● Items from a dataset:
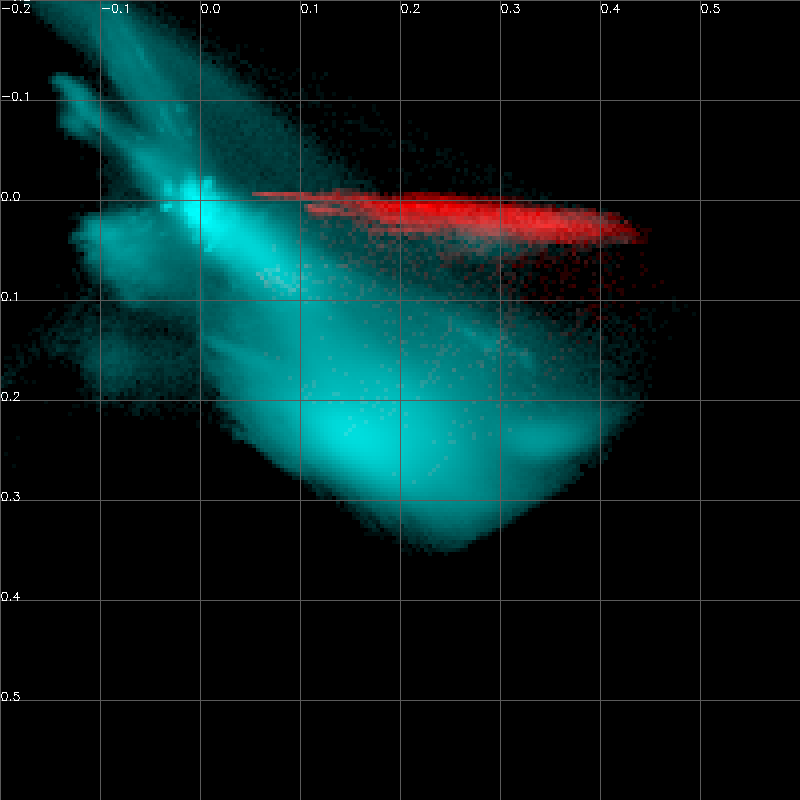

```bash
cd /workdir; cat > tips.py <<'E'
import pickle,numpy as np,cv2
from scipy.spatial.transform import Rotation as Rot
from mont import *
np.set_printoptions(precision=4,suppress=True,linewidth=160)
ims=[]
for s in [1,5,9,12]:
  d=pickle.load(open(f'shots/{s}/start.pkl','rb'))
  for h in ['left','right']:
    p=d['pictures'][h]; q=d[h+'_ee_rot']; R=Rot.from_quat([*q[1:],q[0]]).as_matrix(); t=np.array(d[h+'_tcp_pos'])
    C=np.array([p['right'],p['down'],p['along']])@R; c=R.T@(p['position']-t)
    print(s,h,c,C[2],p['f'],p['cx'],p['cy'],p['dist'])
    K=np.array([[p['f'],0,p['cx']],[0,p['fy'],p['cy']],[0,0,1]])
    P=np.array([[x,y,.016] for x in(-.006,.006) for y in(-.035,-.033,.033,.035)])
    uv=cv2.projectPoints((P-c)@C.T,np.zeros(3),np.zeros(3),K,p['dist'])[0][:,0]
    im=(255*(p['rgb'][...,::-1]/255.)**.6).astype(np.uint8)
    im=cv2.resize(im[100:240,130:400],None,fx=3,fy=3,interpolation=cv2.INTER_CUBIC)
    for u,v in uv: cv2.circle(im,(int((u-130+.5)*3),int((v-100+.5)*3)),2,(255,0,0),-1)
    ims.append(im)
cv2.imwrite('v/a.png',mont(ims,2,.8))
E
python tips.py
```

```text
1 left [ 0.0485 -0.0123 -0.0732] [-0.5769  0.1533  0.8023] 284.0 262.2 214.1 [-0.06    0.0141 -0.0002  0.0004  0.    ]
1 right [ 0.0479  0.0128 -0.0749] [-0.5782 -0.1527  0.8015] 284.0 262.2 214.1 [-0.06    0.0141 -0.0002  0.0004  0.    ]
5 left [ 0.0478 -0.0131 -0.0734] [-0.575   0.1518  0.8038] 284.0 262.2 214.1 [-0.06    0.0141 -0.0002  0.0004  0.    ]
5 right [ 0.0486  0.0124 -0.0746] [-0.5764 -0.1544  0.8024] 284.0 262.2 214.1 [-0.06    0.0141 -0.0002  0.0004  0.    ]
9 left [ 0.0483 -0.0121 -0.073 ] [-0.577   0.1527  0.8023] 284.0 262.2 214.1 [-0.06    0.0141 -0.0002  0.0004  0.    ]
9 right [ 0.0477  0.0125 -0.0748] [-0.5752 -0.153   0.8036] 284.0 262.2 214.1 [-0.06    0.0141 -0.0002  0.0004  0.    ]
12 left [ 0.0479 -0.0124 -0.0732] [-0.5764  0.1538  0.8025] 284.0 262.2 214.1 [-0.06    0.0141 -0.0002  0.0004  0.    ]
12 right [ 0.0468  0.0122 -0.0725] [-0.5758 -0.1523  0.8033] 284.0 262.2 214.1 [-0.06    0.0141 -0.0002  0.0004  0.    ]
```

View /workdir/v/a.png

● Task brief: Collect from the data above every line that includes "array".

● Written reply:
    p=d['pictures'][h]; q=d[h+'_ee_rot']; R=Rot.from_quat([*q[1:],q[0]]).as_matrix(); t=np.array(d[h+'_tcp_pos'])
    C=np.array([p['right'],p['down'],p['along']])@R; c=R.T@(p['position']-t)
    K=np.array([[p['f'],0,p['cx']],[0,p['fy'],p['cy']],[0,0,1]])
    P=np.array([[x,y,.016] for x in(-.006,.006) for y in(-.035,-.033,.033,.035)])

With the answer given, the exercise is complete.